Österreich Vorreiter bei extraschnellen mobilen Datendiensten
Der österreichische Mobilfunk-Anbieter mobilkom austria hat am 23. März als erster Provider in Europa den regulären Betrieb der Datenfunktechnik HSPA+ gestartet. HSPA+ (High Speed Packet Access Plus) ist die jüngste Weiterentwicklung des Mobilfunkstandards der dritten Generation (UMTS) und wirkt wie ein Turbolader. Theoretisch lassen sich mit HSPA+ bereits heute maximale Datenübertragungsgeschwindigkeiten von 21 Megabit pro Sekunden erreichen. Mittelfristig sind sogar 28,8 MBit/s möglich. Die dazu notwendige Technik liefert der schwedische Mobilfunknetz-Ausrüster Ericsson. Um HSPA+ zu nutzen, bedarf es allerdings neuer Endgeräte. Ein entsprechendes Datenmodem als USB-Stick (E270+), zum Anschluss an Notebooks oder NetBooks, wird ab sofort im A1 Online-Shop für 49 Euro angeboten.

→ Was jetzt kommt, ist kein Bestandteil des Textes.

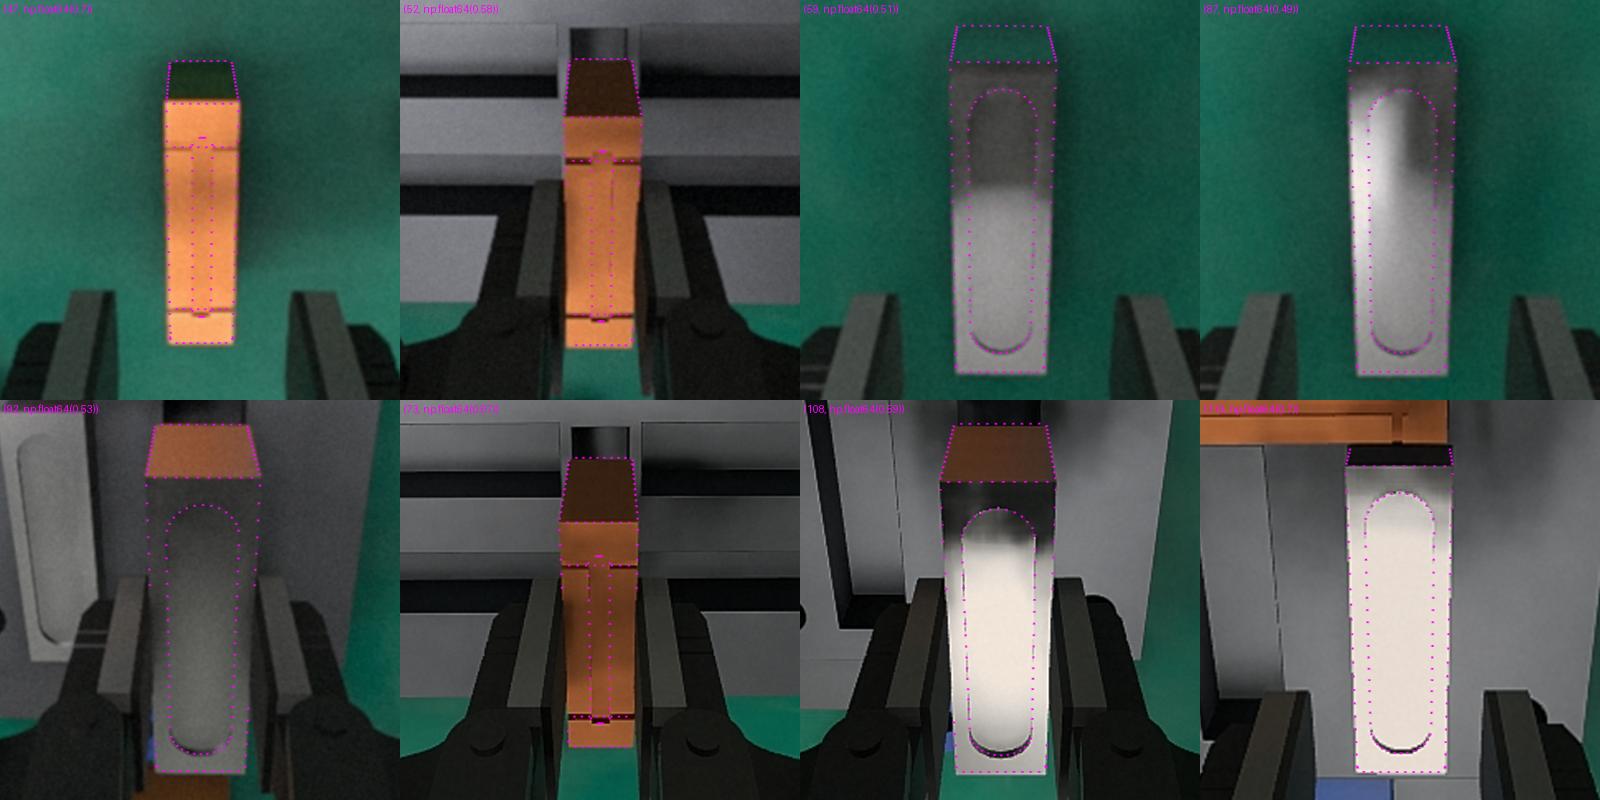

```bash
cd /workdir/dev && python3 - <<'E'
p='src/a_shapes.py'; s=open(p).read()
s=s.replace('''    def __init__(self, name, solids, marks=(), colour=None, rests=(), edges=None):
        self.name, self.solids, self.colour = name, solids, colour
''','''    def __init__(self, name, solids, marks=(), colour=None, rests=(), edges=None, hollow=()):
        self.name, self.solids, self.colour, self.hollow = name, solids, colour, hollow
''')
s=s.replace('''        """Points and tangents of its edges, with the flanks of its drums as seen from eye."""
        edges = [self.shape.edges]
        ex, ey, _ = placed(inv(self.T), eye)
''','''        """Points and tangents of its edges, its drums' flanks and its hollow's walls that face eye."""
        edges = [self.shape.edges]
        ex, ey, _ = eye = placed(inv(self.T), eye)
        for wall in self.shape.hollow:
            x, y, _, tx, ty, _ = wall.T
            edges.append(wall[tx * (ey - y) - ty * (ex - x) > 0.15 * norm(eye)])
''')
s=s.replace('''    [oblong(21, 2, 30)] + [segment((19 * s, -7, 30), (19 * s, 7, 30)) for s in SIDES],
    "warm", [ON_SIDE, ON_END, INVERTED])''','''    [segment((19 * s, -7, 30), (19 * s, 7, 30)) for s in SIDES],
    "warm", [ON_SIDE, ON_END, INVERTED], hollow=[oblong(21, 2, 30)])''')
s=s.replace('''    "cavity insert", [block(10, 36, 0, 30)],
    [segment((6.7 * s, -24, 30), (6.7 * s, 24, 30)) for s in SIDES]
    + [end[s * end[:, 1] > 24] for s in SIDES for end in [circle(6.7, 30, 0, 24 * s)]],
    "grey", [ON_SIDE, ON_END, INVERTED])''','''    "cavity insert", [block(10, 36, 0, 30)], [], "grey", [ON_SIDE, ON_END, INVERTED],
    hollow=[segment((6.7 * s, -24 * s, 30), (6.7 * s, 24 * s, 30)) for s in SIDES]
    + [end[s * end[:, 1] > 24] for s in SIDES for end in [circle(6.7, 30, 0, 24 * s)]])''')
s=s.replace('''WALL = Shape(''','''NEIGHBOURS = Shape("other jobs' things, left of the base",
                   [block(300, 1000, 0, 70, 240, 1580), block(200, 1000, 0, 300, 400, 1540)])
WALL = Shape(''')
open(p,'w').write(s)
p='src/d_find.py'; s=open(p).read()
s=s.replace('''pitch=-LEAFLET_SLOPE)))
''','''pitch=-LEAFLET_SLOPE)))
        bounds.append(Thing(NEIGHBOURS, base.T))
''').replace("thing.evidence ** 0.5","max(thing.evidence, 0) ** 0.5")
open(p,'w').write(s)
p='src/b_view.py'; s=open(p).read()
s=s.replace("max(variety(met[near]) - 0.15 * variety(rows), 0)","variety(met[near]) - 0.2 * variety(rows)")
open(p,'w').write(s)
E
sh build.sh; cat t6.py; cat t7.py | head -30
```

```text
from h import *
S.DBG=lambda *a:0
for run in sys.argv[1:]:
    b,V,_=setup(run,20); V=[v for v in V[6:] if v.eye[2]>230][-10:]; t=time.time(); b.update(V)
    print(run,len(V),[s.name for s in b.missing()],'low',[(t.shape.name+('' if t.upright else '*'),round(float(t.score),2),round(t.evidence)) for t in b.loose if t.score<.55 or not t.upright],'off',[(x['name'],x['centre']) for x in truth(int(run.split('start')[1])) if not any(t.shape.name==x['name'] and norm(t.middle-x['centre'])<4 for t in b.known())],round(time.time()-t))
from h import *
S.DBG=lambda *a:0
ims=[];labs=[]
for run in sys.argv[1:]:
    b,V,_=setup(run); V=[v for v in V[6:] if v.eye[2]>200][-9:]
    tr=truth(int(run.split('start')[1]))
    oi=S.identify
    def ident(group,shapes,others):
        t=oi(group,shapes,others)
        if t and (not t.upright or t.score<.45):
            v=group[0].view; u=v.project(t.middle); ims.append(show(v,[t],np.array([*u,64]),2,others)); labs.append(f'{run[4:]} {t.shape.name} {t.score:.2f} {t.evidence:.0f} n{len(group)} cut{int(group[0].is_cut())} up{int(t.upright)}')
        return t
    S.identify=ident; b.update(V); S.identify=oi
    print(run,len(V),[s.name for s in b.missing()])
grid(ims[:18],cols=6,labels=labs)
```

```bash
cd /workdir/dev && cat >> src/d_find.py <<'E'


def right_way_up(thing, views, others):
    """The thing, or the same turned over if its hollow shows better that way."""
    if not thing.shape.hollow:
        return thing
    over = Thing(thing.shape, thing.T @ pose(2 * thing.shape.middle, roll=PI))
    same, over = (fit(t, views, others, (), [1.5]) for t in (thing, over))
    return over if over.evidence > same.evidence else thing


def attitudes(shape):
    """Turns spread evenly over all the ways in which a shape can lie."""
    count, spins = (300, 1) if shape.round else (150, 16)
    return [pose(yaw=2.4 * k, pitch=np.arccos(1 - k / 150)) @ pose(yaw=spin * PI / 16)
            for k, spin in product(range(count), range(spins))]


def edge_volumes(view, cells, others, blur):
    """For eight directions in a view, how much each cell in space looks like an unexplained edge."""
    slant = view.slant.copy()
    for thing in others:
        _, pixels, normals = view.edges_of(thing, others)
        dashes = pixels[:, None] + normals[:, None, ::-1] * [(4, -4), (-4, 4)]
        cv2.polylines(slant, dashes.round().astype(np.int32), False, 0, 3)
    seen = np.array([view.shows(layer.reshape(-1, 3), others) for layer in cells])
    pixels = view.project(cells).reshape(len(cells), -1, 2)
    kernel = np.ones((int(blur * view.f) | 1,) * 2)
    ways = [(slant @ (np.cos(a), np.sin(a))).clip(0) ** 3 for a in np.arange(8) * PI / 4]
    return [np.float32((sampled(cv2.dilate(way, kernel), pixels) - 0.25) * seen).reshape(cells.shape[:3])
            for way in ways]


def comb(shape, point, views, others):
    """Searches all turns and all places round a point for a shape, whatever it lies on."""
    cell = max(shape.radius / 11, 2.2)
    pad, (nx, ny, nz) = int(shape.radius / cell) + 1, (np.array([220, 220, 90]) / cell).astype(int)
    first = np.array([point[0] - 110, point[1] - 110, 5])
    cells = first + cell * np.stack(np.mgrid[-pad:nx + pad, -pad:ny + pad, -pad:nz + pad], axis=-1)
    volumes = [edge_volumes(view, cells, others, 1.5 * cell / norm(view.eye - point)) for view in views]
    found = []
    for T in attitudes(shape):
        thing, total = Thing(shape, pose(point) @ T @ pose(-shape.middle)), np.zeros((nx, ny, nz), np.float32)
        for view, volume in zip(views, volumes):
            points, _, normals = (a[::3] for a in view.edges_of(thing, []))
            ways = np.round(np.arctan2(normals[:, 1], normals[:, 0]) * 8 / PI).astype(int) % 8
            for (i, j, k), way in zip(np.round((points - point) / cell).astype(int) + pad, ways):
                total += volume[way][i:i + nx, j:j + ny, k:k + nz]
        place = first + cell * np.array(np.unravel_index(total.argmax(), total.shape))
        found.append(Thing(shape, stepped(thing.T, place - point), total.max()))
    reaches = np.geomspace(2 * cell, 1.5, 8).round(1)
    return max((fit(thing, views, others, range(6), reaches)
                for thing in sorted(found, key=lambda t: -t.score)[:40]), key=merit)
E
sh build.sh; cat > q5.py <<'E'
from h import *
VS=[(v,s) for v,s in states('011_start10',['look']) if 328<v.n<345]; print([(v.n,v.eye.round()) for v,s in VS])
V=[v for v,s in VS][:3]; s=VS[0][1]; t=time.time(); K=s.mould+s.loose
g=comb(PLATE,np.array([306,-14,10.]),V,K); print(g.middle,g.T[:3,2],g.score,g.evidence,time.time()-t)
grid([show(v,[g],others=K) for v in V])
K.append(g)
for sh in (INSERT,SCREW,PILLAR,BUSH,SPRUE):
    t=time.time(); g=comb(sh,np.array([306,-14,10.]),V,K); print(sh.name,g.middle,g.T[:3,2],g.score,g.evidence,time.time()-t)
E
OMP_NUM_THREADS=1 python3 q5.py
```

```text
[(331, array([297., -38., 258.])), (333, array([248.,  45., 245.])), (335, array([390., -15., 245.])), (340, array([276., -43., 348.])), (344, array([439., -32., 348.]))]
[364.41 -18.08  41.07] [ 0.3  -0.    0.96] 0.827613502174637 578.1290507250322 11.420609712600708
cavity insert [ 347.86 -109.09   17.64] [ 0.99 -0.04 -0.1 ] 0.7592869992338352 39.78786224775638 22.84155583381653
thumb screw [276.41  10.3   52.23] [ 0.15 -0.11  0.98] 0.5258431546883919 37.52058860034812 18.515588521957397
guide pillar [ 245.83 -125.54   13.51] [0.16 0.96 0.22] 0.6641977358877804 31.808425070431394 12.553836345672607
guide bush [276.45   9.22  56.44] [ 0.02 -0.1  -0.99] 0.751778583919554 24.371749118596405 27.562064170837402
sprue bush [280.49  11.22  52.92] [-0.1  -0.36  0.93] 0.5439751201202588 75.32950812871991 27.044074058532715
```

Die Hauptstadt Wien profitiert zuerst von den Ausbau-Aktivitäten von mobilkom Austria. Zunächst wird lediglich ein Stadtbezirk versogt, bis Mitte des Jahres soll die Abdeckung in der Hauptstadt erweitert werden. Ende 2009, so die aktuelle Planung, werden dann auch weitere Regionen das Netz-Upgrade erhalten. Österreich zählt weltweit zu den Pionieren bei mobilen Breitband-Diensten. So zählt bereits annähernd jeder dritte Haushalt zu den Kunden, und etwa 80 Prozent aller Haushalte möchten mit Hilfe schneller mobiler Datendienste ins Internet gehen. Innerhalb von nur zwei Jahre hat sich die Anzahl der Kunden mehr als verdreifacht. Gab es Ende 2006 erst 120.000 mobile Datendienst-Nutzer, waren es Ende 2008 bereits 400.000.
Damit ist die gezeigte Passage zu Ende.